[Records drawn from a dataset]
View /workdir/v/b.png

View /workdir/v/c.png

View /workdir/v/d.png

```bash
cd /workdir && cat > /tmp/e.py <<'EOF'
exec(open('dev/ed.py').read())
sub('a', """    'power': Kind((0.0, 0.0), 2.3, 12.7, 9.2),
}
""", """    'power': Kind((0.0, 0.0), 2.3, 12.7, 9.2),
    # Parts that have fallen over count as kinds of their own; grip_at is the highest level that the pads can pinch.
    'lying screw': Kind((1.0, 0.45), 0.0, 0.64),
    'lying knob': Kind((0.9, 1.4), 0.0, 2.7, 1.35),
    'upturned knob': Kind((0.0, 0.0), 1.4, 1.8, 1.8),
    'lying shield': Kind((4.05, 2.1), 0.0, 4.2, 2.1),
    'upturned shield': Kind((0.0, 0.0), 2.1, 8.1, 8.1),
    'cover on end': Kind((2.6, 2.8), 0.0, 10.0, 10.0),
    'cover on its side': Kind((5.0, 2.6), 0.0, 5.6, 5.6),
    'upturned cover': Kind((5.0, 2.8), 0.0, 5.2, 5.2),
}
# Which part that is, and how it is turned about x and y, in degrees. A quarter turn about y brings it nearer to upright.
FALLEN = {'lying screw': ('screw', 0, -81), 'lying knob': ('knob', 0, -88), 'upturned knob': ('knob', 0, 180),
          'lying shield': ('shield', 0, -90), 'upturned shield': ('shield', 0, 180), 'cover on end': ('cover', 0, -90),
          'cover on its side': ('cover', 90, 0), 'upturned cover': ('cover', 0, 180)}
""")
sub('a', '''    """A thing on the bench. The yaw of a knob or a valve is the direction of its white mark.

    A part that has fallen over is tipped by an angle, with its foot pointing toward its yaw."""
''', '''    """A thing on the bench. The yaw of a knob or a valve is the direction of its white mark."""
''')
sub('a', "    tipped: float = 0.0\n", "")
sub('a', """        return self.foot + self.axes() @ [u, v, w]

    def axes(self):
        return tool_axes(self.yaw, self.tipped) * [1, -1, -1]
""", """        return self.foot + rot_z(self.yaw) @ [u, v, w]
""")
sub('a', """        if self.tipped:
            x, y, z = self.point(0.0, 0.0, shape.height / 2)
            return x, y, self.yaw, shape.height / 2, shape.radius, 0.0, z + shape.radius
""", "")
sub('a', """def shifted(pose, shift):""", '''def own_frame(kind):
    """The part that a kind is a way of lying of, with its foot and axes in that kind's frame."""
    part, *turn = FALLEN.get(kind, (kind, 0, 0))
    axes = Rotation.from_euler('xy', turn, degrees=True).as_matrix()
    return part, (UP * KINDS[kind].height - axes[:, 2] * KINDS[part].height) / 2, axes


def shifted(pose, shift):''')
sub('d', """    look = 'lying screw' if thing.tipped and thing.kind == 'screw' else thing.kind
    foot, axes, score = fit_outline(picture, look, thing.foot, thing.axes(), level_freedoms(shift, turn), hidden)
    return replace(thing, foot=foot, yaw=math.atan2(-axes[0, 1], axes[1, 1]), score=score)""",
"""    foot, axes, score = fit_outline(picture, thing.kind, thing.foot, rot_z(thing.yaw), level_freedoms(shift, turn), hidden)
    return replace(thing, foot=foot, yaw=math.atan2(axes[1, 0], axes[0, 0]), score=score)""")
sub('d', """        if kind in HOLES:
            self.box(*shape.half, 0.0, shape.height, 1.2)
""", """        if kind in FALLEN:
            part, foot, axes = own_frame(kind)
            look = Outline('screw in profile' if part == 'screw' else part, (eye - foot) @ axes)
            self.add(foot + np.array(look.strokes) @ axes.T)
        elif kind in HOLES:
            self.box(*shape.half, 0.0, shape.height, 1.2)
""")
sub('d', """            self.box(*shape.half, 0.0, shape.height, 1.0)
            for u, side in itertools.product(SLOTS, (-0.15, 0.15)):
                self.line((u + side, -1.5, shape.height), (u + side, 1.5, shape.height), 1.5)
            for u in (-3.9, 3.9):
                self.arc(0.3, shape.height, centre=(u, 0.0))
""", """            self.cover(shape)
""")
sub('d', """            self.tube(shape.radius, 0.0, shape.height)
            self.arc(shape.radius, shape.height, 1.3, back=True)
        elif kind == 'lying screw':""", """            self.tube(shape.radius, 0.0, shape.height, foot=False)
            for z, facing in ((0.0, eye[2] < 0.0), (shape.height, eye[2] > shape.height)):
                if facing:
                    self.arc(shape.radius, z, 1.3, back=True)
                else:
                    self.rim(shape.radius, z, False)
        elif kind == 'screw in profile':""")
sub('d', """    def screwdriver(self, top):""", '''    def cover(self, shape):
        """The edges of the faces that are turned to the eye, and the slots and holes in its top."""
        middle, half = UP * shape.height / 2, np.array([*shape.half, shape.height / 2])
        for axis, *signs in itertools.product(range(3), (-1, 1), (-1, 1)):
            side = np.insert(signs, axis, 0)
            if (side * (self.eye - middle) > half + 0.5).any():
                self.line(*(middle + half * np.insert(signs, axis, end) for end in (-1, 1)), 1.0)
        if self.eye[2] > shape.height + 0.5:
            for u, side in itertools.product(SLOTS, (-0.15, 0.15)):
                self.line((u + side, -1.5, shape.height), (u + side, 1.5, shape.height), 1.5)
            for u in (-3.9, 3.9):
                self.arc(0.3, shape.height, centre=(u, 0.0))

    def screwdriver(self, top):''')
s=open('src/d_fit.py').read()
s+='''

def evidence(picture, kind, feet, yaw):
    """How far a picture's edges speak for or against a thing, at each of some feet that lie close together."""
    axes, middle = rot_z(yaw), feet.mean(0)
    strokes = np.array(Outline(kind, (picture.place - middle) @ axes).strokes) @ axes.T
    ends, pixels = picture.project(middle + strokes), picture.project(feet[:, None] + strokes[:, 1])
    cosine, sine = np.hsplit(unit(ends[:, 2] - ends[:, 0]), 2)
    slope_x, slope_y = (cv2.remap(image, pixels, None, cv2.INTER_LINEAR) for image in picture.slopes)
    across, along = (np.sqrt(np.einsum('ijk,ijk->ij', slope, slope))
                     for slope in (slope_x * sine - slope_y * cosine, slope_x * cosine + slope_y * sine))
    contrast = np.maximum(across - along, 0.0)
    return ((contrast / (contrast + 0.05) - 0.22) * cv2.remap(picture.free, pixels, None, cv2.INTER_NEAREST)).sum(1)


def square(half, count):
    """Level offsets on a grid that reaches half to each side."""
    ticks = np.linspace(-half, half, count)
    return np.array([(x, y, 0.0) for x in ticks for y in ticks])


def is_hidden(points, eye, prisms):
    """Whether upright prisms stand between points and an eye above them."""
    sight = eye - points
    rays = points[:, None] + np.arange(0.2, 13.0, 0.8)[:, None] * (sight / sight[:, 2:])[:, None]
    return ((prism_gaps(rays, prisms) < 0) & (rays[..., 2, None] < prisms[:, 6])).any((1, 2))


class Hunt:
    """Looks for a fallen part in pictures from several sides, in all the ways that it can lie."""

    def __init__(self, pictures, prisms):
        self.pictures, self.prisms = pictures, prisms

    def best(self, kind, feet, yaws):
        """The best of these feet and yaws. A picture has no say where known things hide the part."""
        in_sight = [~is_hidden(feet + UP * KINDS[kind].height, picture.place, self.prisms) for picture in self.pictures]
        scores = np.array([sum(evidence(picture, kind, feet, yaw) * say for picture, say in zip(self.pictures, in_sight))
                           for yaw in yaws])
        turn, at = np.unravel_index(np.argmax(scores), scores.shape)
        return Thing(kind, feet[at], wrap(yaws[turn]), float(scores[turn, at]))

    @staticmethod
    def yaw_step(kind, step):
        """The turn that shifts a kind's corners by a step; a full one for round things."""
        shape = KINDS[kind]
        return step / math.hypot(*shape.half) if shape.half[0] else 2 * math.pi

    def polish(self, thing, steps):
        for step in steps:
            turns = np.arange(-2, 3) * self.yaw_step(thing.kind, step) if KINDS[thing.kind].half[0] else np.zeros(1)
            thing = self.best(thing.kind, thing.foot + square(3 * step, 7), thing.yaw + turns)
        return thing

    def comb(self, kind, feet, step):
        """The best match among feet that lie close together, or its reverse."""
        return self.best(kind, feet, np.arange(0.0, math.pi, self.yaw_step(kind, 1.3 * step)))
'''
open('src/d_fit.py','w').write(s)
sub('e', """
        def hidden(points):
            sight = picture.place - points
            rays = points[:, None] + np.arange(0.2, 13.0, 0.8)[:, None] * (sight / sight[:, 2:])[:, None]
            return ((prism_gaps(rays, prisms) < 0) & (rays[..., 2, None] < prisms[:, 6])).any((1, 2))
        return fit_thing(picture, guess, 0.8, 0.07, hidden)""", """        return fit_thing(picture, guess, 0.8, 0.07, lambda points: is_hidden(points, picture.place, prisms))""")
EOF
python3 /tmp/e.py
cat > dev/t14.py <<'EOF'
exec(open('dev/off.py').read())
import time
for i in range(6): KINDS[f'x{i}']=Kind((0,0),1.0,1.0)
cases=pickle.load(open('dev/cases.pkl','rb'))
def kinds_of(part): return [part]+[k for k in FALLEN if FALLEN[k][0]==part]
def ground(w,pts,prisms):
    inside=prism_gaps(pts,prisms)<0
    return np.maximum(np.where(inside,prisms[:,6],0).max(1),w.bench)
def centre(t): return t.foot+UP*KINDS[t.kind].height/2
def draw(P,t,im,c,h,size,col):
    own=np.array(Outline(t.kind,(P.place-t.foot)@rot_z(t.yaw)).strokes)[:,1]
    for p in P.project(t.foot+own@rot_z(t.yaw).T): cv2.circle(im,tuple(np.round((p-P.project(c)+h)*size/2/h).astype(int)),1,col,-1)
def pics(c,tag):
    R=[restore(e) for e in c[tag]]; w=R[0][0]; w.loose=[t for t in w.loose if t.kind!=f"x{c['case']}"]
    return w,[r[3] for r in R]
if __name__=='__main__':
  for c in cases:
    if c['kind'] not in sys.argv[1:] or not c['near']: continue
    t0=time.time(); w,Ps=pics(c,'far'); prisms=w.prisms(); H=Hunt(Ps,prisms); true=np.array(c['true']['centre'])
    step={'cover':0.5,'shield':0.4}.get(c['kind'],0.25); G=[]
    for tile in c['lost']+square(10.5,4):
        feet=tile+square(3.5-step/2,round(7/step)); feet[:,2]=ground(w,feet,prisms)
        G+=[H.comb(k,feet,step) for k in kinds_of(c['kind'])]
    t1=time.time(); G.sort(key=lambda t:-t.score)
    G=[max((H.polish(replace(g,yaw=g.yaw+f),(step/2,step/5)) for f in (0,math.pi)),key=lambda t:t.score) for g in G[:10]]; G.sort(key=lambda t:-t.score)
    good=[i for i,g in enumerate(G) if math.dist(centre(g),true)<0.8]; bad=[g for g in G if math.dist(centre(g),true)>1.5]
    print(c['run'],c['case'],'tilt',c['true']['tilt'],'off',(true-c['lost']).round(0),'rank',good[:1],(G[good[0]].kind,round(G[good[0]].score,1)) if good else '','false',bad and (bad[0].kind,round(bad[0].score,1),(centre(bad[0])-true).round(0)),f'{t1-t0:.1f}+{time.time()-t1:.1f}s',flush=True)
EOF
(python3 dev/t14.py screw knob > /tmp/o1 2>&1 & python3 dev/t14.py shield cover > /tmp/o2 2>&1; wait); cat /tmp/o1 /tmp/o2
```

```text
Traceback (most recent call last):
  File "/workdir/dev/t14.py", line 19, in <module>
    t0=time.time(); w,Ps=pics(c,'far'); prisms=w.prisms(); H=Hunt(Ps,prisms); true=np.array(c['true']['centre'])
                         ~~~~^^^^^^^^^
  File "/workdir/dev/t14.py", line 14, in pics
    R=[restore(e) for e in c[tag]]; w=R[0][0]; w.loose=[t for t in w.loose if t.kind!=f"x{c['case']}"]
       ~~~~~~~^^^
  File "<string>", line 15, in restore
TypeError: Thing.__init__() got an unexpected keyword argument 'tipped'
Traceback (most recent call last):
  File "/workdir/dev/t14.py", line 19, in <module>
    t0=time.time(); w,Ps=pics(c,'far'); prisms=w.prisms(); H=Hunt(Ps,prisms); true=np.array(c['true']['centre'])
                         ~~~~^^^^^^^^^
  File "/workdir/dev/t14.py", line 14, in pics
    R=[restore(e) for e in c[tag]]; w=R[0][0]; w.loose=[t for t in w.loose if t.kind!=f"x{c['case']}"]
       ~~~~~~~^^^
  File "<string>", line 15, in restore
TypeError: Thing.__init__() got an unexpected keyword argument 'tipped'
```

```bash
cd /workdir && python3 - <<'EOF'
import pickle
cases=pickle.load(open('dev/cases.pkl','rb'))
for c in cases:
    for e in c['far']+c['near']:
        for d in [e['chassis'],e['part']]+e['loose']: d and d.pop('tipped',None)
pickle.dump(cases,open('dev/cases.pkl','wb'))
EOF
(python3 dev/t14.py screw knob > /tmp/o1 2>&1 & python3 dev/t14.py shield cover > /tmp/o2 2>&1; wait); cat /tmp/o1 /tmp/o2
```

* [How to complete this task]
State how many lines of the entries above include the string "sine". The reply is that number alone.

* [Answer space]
2